【学問の自由】シュタインマイヤー独大統領ボン大学創立200周年記念式典式辞を原文で読もう(14)

最終更新: 1月29日


第13回に引き続き、大学のあり方について。「民主主義」における自由、特に言論の自由と少数派や弱者に対する配慮(保護すべき権利)との間でどうバランスを取るべきなのか、シュタインマイヤー大統領の考えを具体化していきます。

【原文】

Universitäten sind Orte, an denen die Freiheitsräume und Schutzrechte in einer Demokratie immer neu ausgelotet werden. Sie sind Orte der Diskussion über die Maßstäbe des Sagbaren und des Unsäglichen, über die Grenzen und den Nutzen neuer Ideen.
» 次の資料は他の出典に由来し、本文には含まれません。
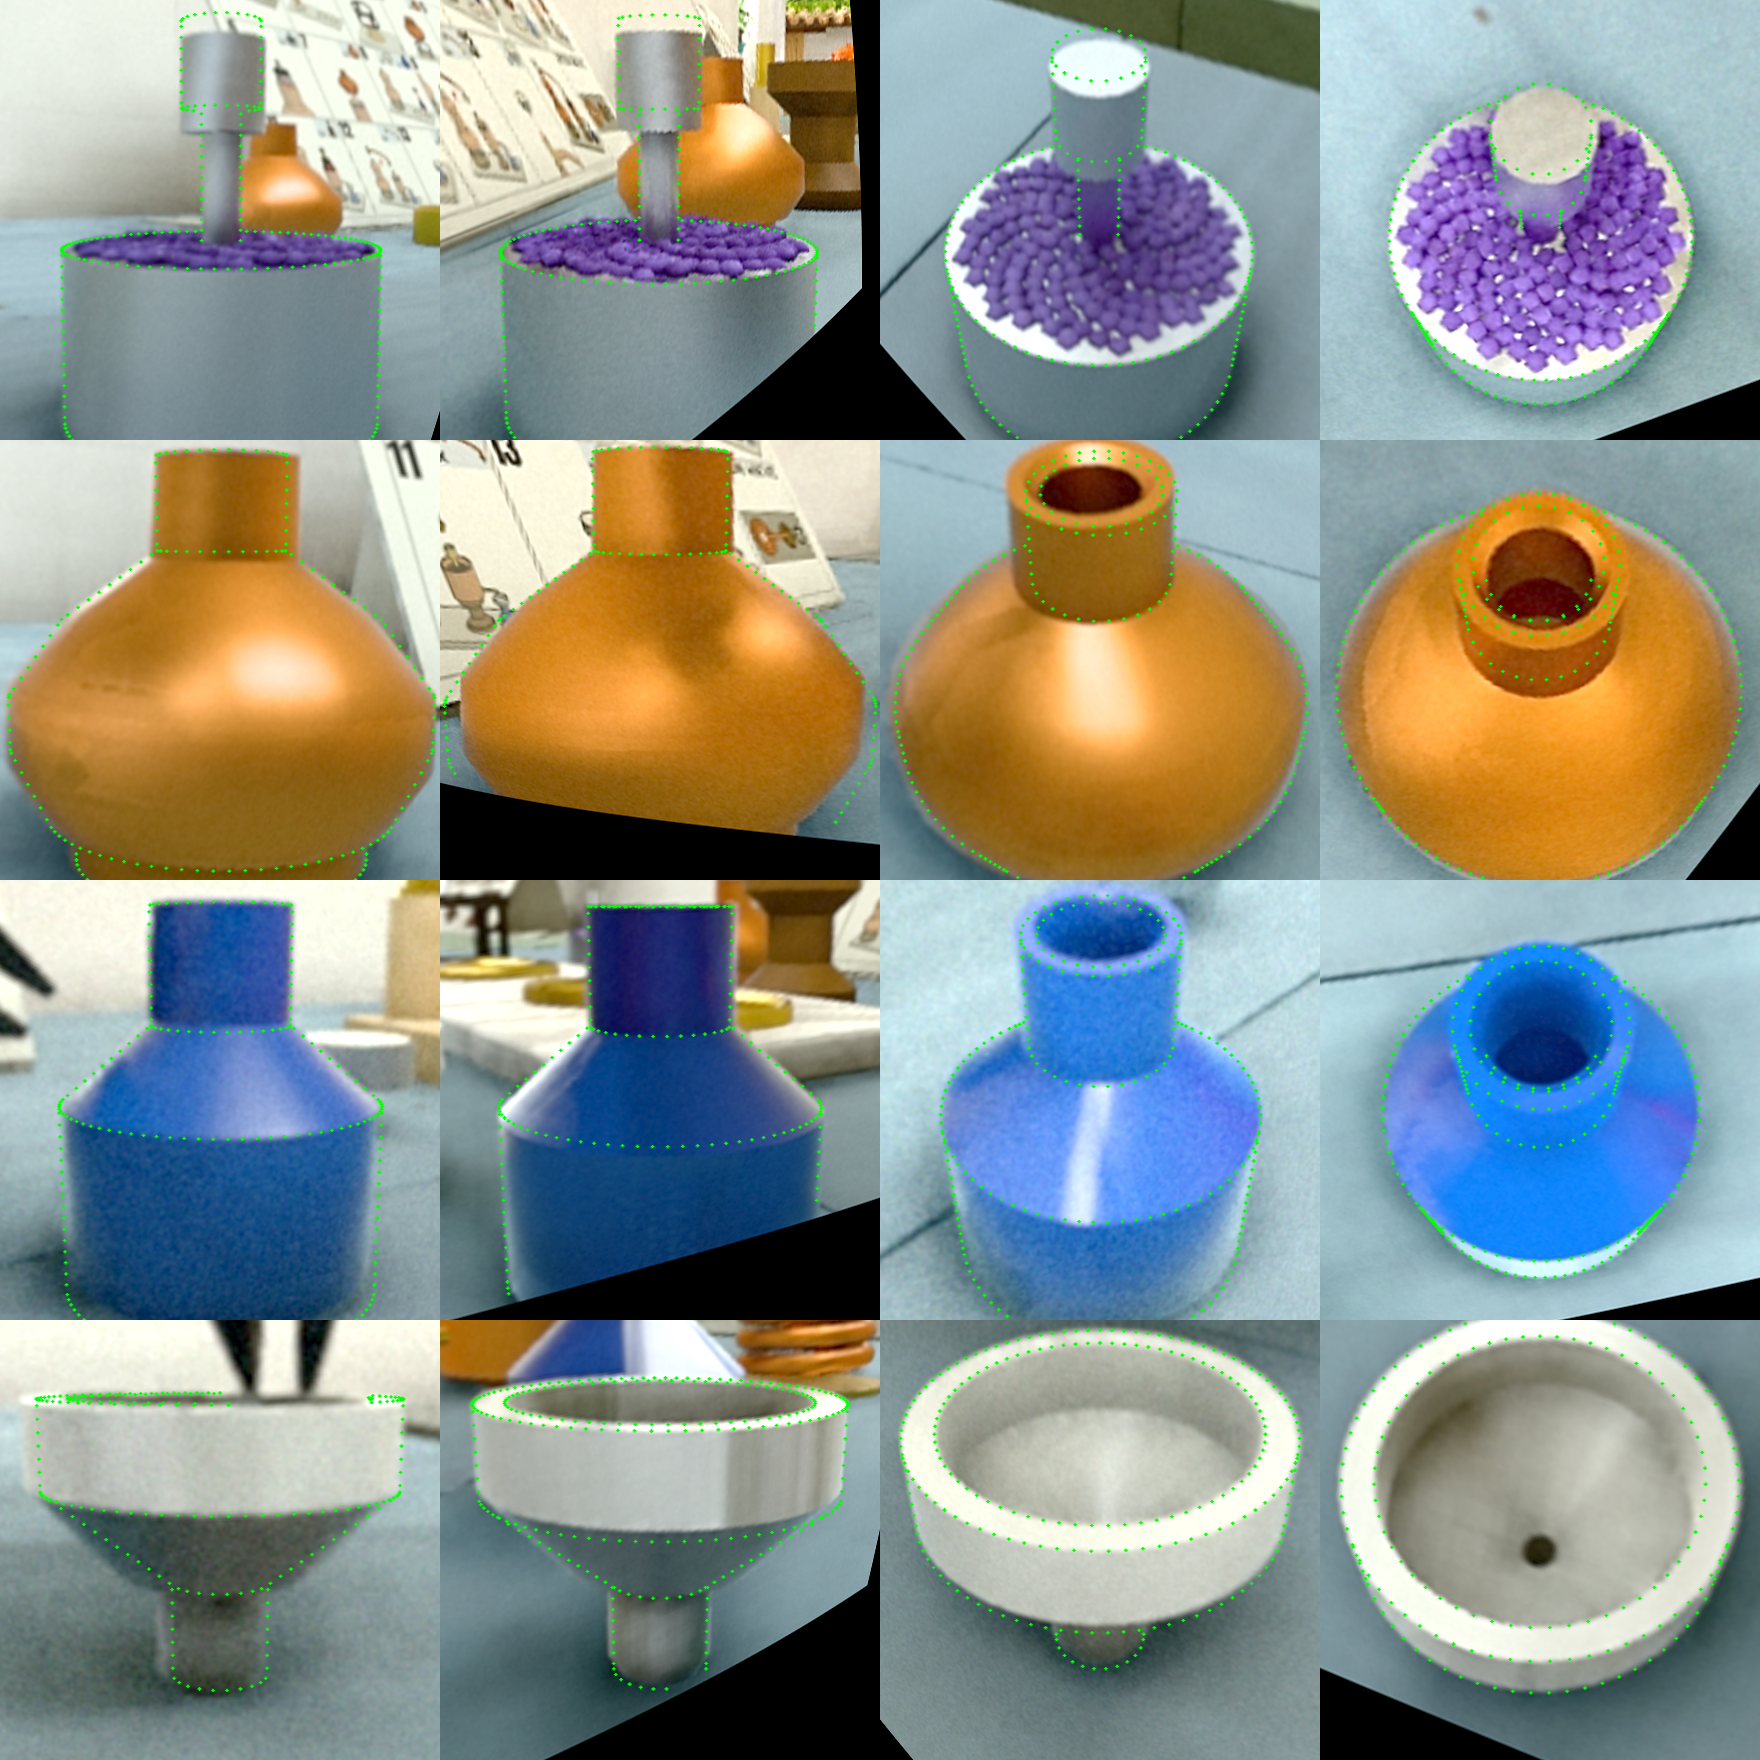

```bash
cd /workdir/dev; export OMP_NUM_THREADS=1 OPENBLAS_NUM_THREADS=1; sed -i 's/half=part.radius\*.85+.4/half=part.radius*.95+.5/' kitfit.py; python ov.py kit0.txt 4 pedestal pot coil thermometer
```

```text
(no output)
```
Ja, die Universität braucht Freiheitsräume, aber an der Universität werden Freiheitsräume auch überhaupt erst verhandelt und definiert! Die akademische Suche nach Wahrheit und Erkenntnis führt uns immer wieder in solche Debatten hinein. Das ist herausfordernd, häufig unbequem. In den zurückliegenden Jahren zum Beispiel gab es, gerade in Amerika, eine Tendenz, die Unis zu abgeschirmten Biotopen der sauberen Sprache und der seelischen Irritationslosigkeit zu entwickeln. Vor lauter Rücksichtnahme und "Triggerwarnungen" verschwindet mancherorts sogar Shakespeare vom Lehrplan. Das halte ich für falsch. Anständiger Umgang miteinander, das bedeutet niemals Schonung vor intellektueller Herausforderung – schon gar nicht an einer Universität!


【解説】

die Freiheitsräume und Schutzrechte 自由な空間と保護すべき権利

ausgelotet werden - ausloten ~の真意をくみ取る、追求する

die Maßstäbe des Sagbaren und des Unsäglichen 言っていいことと悪いことを区別する言論の自由の基準

überhaupt erst そもそもまず

die Unis = die Universitäten Uni は口語で Universität の略語として使われ、複数形は単純に -s が付けられます。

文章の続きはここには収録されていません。